When words dries out

  • (Read Danish version here.)

It happened a few days ago. I had an inkling that it was coming, but I had ignored all the signs.

At first, I thought that if I just kept going, confronted it, and kept at it, perhaps I could write my way through it. I tried to overcome the problem by deleting everything I had written in the past few days and rewriting it. That was the method Joseph Conrad recommended: facing it – always facing it – that’s the way to get through it. Face it!

But when I “faced” it and read what I had written, it became clear to me that it wasn’t working: it was lifeless, the words had dried out under my fingers.

Mechanical Breakdown

It’s almost a mechanical thing when you get stuck in your writing. It actually happens in a similar way to when your car runs out of gas. Anyone who has ever run out of gas knows what I’m talking about. There’s a sudden weariness in the engine, all functions seem delayed. You press the accelerator, but the acceleration doesn’t happen, the speed decreases, and a few seconds later it happens: you stop, and you have to push the car to the curb.

The Arrival of the Gray

When you get stuck in your writing, the first symptoms can appear several days beforehand. For me, it usually happens at night; I wake up for no reason and stare into the darkness. I lie there thinking about the book I’m working on. I can clearly see the plot and the characters, everything that has been written so far, but it’s as though everything in the book loses momentum. The characters fade out, the plot hardens. All that remains is a tired and gray, uncertain nothingness. Something that doesn’t feel like you can keep writing on.

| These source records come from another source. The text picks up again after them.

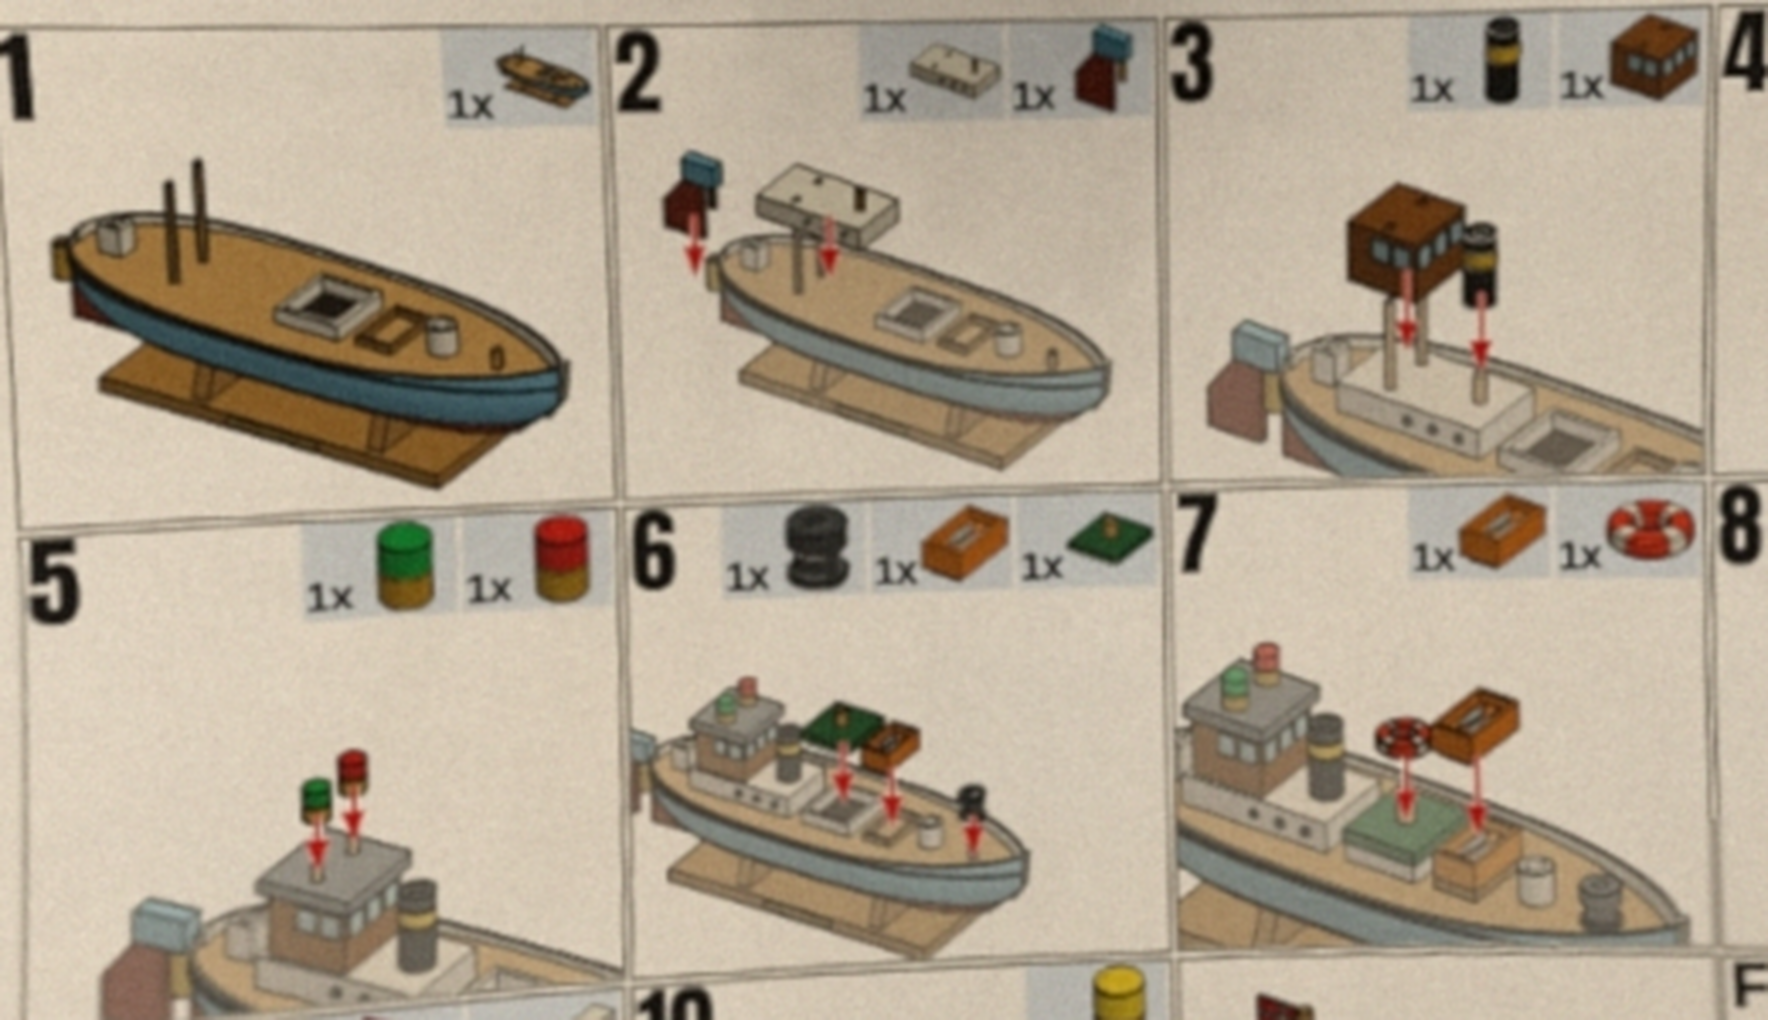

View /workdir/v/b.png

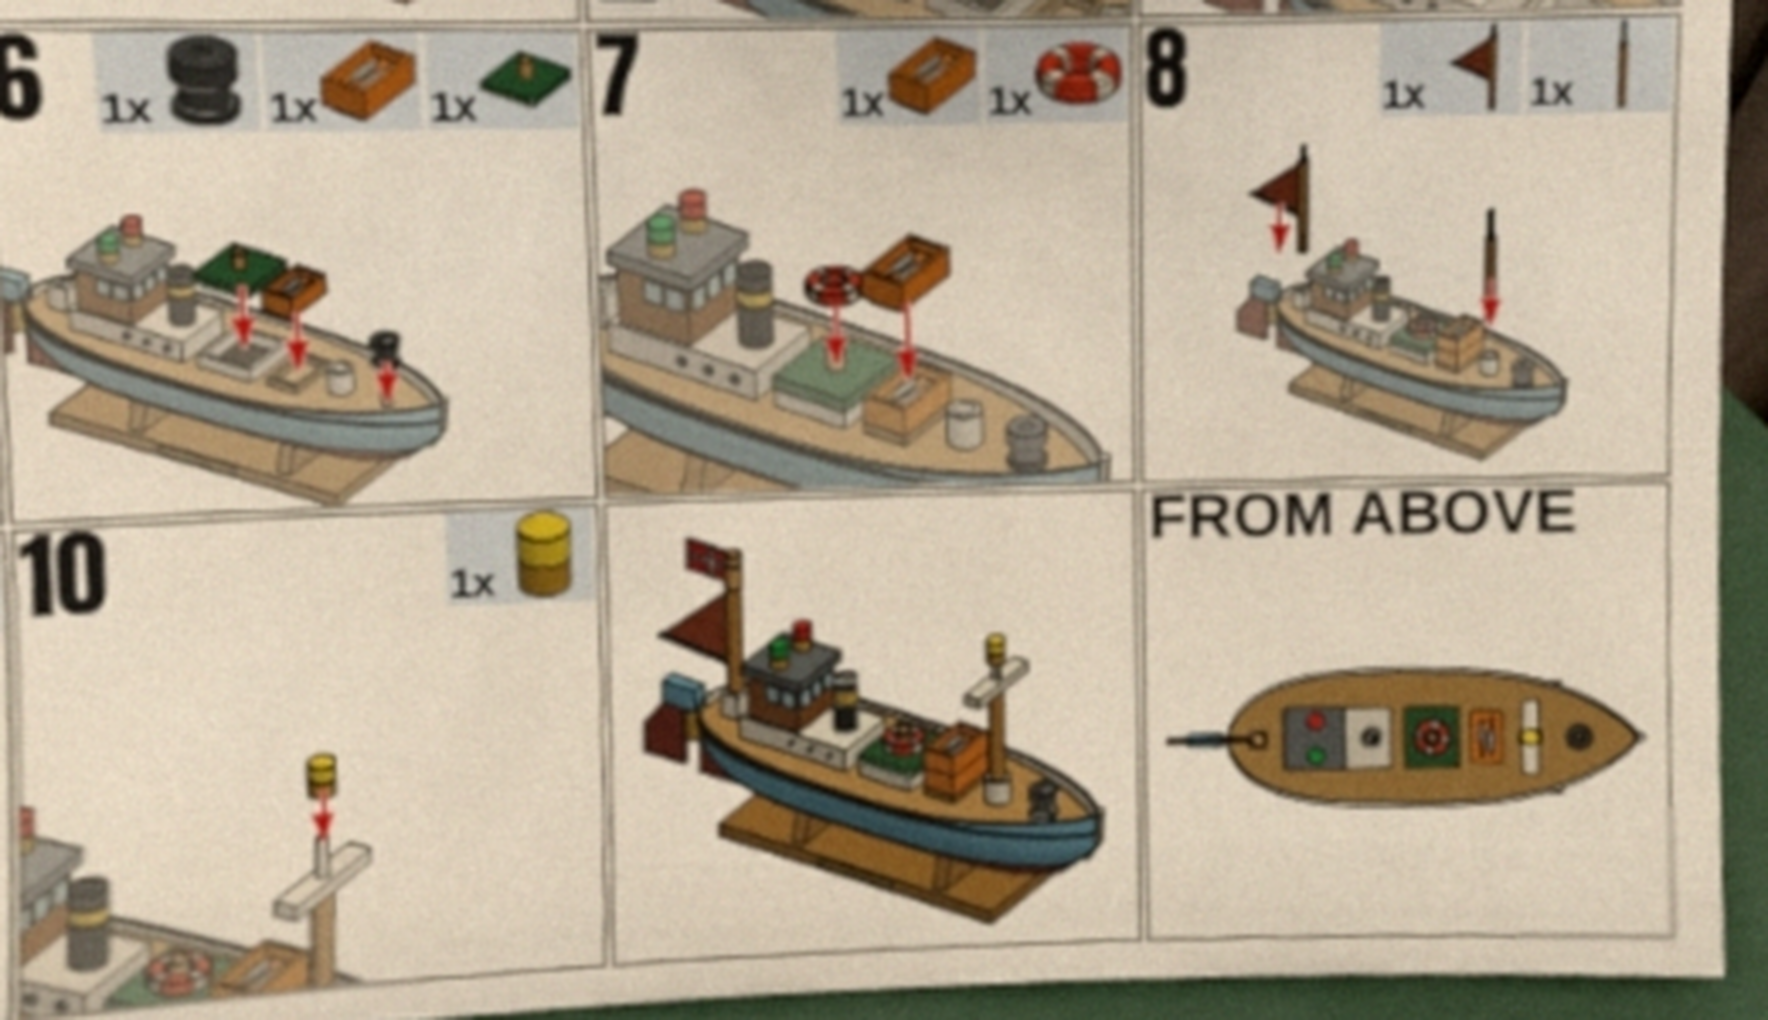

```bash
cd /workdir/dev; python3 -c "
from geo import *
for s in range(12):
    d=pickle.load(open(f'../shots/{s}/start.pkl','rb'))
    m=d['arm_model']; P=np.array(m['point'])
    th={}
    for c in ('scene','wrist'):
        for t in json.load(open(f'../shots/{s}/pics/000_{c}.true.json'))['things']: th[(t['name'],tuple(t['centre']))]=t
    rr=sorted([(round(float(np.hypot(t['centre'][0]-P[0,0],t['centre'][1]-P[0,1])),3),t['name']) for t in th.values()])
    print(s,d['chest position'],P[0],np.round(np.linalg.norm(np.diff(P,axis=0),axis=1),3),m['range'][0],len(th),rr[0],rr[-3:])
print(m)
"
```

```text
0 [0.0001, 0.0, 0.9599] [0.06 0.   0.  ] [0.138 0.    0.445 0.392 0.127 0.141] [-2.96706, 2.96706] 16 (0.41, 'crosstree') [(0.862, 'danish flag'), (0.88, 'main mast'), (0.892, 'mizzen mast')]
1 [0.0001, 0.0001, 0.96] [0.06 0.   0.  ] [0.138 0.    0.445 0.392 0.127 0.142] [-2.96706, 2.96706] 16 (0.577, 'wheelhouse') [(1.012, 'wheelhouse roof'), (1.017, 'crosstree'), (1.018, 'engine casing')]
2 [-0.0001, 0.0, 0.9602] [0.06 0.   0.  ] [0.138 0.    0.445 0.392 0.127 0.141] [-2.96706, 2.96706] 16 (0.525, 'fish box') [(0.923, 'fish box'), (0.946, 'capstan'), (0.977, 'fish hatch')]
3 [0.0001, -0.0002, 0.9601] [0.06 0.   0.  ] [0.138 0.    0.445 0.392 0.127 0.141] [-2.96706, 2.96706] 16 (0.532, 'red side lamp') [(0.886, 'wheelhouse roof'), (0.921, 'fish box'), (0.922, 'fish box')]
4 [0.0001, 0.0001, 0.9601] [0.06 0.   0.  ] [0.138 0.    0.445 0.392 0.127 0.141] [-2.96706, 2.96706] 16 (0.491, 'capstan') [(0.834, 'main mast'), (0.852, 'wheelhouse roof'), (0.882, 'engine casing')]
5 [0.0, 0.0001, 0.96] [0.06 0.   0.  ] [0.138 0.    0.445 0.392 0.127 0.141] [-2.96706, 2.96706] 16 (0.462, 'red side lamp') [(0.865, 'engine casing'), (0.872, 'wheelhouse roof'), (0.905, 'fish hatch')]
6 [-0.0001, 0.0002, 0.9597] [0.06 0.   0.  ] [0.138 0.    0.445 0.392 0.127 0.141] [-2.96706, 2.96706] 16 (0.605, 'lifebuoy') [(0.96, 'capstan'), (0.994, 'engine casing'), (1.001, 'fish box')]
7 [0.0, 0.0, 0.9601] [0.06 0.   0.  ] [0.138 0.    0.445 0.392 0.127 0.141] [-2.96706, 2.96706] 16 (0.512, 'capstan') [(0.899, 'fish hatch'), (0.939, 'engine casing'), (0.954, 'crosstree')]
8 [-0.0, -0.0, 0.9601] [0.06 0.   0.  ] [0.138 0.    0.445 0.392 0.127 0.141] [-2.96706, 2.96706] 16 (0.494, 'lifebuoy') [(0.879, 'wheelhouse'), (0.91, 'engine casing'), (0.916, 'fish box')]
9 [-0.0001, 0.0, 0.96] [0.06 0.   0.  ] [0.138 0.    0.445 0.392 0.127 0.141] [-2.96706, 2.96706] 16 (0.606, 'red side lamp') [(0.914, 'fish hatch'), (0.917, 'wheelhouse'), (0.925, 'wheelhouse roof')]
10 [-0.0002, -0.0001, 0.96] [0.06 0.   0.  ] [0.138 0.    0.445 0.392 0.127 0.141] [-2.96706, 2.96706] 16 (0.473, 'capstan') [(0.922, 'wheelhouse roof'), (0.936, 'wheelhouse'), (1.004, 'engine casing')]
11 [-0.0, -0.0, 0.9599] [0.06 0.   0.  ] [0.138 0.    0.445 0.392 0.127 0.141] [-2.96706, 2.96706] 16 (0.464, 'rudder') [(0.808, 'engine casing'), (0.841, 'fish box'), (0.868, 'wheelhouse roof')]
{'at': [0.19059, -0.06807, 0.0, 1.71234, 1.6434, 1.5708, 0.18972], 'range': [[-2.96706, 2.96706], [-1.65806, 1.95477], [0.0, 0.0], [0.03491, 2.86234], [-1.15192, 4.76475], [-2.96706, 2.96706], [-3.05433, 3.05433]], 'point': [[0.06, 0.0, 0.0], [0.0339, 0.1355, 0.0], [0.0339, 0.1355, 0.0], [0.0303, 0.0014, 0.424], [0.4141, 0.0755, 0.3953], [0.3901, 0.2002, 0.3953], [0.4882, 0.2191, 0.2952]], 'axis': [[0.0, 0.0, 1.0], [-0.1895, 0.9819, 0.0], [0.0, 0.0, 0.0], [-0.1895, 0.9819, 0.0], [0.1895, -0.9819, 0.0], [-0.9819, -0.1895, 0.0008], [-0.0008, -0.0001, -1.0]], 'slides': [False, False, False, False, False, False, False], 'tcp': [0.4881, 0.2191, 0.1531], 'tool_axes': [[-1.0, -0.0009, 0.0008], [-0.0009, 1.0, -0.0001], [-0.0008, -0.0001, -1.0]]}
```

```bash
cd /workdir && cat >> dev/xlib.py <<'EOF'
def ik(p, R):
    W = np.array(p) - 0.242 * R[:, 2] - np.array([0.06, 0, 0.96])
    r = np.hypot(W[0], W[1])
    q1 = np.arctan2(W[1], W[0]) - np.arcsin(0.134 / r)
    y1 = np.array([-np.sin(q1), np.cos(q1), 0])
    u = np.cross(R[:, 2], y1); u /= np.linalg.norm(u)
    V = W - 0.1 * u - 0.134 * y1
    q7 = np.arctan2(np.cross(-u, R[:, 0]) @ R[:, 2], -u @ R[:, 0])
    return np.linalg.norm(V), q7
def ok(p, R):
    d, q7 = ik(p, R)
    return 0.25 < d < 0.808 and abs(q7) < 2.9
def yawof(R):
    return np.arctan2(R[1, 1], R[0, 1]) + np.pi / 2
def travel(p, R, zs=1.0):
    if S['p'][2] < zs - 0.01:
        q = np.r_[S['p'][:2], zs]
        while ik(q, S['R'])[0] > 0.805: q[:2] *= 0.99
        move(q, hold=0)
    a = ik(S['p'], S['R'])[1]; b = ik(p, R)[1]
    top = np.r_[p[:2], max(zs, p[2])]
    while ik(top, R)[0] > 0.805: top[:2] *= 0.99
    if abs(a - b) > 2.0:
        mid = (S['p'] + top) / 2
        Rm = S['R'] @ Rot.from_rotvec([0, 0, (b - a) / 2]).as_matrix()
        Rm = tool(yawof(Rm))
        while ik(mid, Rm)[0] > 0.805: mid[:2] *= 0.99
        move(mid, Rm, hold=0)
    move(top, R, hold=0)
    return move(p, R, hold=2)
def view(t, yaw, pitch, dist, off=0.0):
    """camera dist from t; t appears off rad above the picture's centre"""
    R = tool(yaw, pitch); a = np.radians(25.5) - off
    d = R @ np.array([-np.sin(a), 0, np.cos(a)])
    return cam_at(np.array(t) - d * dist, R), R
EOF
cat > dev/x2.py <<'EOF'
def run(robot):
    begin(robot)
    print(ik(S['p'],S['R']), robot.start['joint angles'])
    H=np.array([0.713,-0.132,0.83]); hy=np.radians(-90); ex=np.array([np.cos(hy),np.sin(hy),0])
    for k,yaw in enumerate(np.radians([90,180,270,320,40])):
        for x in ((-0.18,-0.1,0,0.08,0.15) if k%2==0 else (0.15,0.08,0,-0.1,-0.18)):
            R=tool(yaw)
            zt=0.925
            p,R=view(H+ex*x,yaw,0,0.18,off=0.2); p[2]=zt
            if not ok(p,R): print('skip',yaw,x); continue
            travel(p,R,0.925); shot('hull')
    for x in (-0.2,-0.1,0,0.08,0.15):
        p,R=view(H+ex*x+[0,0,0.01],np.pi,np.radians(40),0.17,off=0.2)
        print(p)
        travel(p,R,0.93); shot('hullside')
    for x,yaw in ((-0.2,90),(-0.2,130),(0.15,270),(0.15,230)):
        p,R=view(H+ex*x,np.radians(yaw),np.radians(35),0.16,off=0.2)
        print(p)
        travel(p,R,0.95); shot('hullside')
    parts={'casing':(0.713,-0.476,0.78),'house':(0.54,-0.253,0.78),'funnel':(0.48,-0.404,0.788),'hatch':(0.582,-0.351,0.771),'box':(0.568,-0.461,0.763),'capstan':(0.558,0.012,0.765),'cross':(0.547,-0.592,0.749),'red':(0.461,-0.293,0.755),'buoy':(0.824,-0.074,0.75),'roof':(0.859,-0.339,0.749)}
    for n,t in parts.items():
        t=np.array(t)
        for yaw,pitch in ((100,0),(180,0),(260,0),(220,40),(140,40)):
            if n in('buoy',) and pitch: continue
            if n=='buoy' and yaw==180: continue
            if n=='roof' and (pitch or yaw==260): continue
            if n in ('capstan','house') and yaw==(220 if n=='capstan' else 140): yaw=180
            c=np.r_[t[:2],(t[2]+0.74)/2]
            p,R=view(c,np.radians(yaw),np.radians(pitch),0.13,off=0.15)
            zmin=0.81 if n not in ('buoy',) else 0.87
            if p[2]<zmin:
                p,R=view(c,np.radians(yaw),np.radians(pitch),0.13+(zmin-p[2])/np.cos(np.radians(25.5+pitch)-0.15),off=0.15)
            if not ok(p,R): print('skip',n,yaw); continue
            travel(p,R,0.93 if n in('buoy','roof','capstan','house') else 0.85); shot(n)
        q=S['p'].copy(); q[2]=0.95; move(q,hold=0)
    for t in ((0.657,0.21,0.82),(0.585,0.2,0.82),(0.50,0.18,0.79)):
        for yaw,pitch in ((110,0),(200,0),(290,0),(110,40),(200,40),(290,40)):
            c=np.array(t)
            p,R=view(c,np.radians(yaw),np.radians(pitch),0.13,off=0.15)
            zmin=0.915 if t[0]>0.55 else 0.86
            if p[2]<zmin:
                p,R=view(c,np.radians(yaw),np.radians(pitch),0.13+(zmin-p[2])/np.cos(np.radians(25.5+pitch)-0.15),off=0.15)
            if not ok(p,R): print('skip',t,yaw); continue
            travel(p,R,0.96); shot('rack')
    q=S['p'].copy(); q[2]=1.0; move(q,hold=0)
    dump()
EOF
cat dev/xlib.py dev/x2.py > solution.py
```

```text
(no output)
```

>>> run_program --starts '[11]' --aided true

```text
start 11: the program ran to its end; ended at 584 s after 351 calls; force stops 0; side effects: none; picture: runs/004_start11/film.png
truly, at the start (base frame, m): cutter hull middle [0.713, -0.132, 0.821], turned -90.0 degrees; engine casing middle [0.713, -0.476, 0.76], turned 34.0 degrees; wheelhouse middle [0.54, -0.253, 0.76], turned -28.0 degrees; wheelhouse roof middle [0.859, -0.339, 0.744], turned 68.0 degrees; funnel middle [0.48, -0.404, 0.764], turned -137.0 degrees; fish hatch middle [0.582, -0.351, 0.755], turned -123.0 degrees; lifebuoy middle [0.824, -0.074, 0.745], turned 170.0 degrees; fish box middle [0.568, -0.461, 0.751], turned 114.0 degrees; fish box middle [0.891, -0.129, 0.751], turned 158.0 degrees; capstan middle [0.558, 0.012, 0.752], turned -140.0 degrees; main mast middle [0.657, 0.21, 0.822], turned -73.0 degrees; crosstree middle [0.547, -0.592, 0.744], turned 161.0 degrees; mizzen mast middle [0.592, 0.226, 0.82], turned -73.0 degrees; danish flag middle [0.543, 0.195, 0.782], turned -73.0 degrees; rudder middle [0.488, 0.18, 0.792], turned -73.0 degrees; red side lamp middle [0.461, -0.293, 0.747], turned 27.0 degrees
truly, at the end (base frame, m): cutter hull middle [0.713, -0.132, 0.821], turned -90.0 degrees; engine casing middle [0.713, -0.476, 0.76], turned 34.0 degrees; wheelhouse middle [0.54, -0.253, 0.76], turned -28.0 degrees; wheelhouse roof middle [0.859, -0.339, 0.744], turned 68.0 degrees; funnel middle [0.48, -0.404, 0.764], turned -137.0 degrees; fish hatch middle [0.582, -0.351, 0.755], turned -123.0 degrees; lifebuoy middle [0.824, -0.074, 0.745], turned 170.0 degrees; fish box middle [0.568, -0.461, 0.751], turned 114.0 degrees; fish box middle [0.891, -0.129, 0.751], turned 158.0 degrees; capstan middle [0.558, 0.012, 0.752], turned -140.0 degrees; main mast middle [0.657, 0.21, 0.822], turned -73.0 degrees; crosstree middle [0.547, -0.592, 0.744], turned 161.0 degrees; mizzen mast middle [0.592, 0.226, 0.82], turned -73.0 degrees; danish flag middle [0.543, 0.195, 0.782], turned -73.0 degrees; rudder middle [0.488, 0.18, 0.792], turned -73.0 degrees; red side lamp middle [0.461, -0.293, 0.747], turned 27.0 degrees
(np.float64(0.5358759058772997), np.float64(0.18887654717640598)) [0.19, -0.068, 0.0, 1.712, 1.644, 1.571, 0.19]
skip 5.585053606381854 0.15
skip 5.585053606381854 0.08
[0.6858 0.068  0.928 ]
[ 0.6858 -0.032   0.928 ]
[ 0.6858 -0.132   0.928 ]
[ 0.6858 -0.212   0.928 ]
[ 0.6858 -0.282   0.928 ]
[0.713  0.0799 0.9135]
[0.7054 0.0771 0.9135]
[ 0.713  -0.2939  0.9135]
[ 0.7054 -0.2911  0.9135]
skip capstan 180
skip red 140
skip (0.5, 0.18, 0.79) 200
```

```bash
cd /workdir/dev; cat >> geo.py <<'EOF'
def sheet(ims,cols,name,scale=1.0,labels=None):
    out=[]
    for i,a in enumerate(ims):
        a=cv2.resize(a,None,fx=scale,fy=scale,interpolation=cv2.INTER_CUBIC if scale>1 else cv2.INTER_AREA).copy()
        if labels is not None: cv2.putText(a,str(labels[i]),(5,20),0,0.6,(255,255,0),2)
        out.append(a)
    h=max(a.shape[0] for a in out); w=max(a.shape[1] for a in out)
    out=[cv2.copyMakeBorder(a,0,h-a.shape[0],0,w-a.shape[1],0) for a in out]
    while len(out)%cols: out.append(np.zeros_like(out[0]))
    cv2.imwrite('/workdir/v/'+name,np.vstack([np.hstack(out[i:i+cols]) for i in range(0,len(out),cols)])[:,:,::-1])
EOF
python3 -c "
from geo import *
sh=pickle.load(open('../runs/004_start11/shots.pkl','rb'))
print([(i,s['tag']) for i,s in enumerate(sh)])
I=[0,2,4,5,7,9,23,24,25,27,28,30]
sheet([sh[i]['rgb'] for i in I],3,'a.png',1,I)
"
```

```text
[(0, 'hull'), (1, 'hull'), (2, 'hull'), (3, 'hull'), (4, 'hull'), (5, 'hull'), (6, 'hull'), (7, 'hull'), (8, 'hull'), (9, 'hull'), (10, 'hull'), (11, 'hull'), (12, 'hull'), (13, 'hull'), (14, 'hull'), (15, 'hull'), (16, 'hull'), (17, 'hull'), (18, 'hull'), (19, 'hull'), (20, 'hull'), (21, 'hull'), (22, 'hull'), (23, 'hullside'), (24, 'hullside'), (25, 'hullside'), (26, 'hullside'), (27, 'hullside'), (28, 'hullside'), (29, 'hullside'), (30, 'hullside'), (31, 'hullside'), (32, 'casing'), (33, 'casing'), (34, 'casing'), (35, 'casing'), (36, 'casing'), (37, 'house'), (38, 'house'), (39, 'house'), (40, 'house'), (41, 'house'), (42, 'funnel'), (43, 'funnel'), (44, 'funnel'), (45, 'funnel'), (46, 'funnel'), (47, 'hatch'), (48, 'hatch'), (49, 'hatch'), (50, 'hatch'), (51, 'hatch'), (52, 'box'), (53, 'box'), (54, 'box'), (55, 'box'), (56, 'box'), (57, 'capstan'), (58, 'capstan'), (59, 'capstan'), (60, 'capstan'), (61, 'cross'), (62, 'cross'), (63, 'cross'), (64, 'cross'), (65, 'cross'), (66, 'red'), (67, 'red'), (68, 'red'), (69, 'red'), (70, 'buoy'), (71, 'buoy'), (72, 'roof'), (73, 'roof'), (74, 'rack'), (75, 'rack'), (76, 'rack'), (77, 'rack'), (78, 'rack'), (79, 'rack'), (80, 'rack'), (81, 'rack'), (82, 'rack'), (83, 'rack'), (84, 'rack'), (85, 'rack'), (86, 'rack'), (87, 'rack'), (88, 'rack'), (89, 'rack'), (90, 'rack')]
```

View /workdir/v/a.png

The next morning, when I sit at the computer, I still have that sense of grayness in my body. I continue writing, forcing myself to press the keys, but the words and sentences are tasteless, they just fill the paper as if you’re stuffing your mouth with sugarless marshmallows.

The first time this happens, I usually just stop writing for the day – maybe I’m just off that day – and begin editing or work on something sensible, hoping it’s just something temporary. But when I wake up the next night and the next night again, I know something is wrong. I’ve gotten stuck.

The Author’s Little Death

This time, I got stuck in the middle of writing a novel about something that happened to me eleven years ago. The first part of the book, about 40 pages, had gone almost without problems. After writing two research-heavy novels set in the last century, I enjoyed writing about something I didn’t need to research. It was all right there, in my memory. And if I had forgotten details, I could just read my diaries from that time. It was joyful, the moods and events flowed.

But a few nights ago, the night symptoms came, and now I’m stuck. It’s an unpleasant state, a kind of writer’s impotence. The Texan author, William Goyen, went so far as to call it a kind of death:

“This happens to writers when there are dead spells. We die sometimes. And it’s as though we are in a tomb; it’s a death. That’s what we all fear, and that’s why so many of us become alcoholics or suicides or insane – or just no-good philanderers.”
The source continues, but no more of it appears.